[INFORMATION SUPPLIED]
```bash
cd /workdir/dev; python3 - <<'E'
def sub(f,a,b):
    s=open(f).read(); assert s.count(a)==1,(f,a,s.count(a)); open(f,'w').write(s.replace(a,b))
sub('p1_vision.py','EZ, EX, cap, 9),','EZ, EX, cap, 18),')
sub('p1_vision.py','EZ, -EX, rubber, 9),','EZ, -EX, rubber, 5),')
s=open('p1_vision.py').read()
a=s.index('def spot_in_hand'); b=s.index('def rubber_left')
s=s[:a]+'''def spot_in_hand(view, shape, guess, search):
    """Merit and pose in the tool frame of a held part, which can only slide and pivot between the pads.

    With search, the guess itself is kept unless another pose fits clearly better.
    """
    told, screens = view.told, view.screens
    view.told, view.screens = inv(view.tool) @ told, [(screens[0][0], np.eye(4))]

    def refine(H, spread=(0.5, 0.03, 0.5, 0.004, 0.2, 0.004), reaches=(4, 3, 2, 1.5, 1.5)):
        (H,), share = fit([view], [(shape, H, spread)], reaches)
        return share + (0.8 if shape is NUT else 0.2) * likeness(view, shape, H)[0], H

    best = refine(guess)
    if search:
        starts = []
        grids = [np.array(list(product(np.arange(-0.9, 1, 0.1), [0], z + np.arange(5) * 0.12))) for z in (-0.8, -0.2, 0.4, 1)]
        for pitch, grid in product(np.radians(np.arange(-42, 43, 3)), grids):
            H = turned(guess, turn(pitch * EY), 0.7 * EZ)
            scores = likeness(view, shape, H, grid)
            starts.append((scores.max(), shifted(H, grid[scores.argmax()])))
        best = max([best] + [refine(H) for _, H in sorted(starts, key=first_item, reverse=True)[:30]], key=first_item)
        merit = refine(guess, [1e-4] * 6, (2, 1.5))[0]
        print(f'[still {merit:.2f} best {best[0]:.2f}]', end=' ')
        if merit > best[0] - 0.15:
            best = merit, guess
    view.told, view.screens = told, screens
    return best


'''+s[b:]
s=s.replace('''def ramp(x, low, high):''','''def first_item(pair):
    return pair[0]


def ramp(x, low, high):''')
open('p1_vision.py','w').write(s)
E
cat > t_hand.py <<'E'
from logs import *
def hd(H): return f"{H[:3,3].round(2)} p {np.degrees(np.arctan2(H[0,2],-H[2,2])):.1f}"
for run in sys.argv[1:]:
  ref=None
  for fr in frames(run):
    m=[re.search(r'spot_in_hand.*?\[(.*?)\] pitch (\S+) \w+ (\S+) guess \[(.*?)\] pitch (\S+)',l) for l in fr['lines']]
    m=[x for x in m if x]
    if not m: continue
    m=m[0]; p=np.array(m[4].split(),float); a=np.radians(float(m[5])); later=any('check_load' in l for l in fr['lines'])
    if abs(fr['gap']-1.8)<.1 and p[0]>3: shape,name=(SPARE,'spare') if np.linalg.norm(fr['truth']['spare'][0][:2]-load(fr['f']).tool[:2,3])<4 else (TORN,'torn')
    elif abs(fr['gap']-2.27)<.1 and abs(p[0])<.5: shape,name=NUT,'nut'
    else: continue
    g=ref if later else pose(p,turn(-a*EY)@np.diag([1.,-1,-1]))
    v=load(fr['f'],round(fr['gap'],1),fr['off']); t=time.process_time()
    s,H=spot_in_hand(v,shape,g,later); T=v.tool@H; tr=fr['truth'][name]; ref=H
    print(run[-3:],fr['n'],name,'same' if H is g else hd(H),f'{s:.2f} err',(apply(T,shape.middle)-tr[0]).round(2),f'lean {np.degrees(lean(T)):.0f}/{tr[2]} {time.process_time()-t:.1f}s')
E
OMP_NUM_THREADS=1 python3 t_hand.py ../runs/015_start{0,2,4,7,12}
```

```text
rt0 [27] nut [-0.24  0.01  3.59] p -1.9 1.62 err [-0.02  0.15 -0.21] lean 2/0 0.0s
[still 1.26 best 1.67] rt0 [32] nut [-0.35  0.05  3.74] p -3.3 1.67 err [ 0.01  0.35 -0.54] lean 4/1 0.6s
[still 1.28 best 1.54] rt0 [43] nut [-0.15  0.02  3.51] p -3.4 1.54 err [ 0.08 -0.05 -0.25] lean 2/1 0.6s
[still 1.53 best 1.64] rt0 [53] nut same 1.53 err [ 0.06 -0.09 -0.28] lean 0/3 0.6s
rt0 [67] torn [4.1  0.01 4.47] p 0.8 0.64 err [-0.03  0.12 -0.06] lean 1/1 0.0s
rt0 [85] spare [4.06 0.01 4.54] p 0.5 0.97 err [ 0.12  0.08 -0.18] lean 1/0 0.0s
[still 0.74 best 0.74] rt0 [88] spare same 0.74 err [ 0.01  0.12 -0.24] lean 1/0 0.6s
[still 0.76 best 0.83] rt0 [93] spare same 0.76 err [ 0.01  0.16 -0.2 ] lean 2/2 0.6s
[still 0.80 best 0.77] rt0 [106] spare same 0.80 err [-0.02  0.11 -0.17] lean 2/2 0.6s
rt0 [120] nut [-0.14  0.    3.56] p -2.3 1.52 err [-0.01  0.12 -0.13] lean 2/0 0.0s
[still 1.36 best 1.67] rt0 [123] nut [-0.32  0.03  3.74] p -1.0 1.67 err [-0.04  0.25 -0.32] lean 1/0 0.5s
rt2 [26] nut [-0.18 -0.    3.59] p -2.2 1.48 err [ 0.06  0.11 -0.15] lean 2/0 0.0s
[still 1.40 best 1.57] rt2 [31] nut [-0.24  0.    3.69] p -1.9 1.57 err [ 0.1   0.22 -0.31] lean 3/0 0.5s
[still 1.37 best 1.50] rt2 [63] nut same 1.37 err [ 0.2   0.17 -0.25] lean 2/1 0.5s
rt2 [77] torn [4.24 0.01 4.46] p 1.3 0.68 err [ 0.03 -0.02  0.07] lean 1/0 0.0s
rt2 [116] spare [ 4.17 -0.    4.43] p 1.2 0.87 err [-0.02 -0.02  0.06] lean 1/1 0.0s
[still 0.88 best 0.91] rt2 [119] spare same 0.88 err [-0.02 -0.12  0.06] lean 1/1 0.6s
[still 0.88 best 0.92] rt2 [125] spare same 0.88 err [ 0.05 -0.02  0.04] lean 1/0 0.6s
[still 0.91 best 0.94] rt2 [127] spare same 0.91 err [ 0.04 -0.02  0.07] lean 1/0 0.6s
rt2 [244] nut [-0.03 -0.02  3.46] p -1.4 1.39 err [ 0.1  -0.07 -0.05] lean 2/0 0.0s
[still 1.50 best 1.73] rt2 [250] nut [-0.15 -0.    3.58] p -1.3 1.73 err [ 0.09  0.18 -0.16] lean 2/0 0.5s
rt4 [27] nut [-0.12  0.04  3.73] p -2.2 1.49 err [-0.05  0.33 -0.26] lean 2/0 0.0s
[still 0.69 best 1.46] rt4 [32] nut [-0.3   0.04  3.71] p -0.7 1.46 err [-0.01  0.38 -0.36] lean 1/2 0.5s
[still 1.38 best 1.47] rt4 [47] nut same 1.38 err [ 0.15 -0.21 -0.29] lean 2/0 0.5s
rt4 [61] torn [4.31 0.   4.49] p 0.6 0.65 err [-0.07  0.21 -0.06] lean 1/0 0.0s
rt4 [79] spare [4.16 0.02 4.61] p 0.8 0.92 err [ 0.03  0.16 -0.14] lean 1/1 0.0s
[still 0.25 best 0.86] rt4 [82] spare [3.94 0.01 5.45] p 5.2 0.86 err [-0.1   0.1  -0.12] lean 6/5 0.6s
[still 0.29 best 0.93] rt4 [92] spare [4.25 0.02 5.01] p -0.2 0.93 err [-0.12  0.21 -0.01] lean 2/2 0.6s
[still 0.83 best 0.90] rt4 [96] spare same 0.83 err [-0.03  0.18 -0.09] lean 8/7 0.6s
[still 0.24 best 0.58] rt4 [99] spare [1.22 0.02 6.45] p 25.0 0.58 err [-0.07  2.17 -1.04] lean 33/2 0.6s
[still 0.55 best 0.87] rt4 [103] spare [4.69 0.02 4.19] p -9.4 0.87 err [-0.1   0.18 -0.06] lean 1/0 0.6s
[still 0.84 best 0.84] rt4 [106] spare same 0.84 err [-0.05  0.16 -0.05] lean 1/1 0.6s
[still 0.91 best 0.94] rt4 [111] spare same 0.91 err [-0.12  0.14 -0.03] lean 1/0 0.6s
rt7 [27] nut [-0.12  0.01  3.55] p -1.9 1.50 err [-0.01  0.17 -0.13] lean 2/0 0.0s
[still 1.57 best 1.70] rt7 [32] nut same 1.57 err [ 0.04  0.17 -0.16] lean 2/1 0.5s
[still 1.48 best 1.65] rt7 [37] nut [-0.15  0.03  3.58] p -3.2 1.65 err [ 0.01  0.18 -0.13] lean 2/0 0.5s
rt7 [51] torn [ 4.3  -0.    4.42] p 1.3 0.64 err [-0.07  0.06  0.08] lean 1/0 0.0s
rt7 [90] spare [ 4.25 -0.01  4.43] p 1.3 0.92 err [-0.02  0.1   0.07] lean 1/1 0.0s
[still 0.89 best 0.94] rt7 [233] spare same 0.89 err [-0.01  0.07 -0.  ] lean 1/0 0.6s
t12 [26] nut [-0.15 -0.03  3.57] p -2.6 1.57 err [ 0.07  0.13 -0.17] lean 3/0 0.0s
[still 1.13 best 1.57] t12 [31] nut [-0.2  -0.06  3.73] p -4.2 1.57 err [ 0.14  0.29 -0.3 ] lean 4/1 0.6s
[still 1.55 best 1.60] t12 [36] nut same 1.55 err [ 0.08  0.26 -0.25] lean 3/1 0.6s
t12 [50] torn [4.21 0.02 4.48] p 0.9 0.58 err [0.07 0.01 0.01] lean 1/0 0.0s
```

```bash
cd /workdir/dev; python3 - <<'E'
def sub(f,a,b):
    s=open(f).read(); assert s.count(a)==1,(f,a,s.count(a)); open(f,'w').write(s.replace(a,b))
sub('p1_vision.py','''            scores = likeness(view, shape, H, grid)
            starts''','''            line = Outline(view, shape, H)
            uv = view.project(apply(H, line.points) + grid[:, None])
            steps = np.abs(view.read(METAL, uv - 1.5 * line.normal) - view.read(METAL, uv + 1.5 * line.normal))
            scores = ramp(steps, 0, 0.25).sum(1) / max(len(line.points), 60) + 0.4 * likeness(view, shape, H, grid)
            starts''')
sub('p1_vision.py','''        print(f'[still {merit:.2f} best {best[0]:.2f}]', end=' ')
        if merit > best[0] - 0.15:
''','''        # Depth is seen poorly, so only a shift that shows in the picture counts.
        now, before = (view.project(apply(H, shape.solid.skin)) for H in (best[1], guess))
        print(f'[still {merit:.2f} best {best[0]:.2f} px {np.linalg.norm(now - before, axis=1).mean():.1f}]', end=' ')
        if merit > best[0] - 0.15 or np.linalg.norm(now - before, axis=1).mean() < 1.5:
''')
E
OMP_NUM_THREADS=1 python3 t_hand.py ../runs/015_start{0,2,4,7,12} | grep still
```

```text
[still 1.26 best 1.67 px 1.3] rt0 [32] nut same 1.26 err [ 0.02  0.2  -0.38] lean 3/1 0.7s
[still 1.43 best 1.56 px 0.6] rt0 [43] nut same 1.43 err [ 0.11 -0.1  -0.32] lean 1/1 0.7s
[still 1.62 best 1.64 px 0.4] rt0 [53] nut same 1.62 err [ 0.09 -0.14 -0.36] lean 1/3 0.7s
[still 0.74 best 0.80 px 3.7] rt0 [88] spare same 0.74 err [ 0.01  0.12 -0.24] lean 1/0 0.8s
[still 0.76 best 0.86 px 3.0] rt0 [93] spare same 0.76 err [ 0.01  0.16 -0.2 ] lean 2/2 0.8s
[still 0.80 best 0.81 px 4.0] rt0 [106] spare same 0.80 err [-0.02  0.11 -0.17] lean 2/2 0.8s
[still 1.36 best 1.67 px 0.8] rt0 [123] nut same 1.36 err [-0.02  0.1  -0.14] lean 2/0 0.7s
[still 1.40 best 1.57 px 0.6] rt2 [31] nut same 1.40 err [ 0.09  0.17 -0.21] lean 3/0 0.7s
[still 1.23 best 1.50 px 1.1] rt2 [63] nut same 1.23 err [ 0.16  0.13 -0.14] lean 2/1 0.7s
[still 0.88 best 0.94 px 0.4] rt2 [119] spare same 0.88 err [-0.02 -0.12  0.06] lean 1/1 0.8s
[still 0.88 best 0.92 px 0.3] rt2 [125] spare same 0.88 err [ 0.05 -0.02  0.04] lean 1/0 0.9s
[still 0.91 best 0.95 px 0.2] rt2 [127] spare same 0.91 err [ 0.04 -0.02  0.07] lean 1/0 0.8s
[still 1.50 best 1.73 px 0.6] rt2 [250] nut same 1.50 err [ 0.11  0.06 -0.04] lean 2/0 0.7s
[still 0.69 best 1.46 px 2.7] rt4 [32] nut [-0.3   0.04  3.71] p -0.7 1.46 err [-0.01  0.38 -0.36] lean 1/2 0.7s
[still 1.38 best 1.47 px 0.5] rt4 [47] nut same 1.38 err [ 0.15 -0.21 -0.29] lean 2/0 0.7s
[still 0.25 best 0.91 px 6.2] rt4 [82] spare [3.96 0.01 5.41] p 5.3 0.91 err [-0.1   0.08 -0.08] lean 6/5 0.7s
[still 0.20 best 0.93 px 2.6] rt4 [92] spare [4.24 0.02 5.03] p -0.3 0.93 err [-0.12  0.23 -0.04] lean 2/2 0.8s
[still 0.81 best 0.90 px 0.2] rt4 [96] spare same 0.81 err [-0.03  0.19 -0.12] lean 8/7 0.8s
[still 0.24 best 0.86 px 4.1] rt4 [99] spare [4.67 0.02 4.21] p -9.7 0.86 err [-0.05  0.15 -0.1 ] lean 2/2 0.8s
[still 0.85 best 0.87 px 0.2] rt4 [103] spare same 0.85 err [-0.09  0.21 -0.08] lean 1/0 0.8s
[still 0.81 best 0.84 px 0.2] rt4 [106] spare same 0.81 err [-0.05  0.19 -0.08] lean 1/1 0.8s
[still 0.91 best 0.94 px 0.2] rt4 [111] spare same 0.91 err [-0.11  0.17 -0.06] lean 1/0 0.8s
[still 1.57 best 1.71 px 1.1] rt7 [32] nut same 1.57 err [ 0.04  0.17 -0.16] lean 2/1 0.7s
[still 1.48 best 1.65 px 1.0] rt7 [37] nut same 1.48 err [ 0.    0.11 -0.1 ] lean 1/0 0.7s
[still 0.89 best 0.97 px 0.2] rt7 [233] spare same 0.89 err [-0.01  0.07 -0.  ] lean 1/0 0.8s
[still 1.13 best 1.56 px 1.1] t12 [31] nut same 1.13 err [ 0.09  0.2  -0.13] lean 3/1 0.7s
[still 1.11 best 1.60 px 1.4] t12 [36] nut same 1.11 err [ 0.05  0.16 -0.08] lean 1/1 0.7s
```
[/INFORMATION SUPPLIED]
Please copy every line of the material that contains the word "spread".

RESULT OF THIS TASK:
    def refine(H, spread=(0.5, 0.03, 0.5, 0.004, 0.2, 0.004), reaches=(4, 3, 2, 1.5, 1.5)):
        (H,), share = fit([view], [(shape, H, spread)], reaches)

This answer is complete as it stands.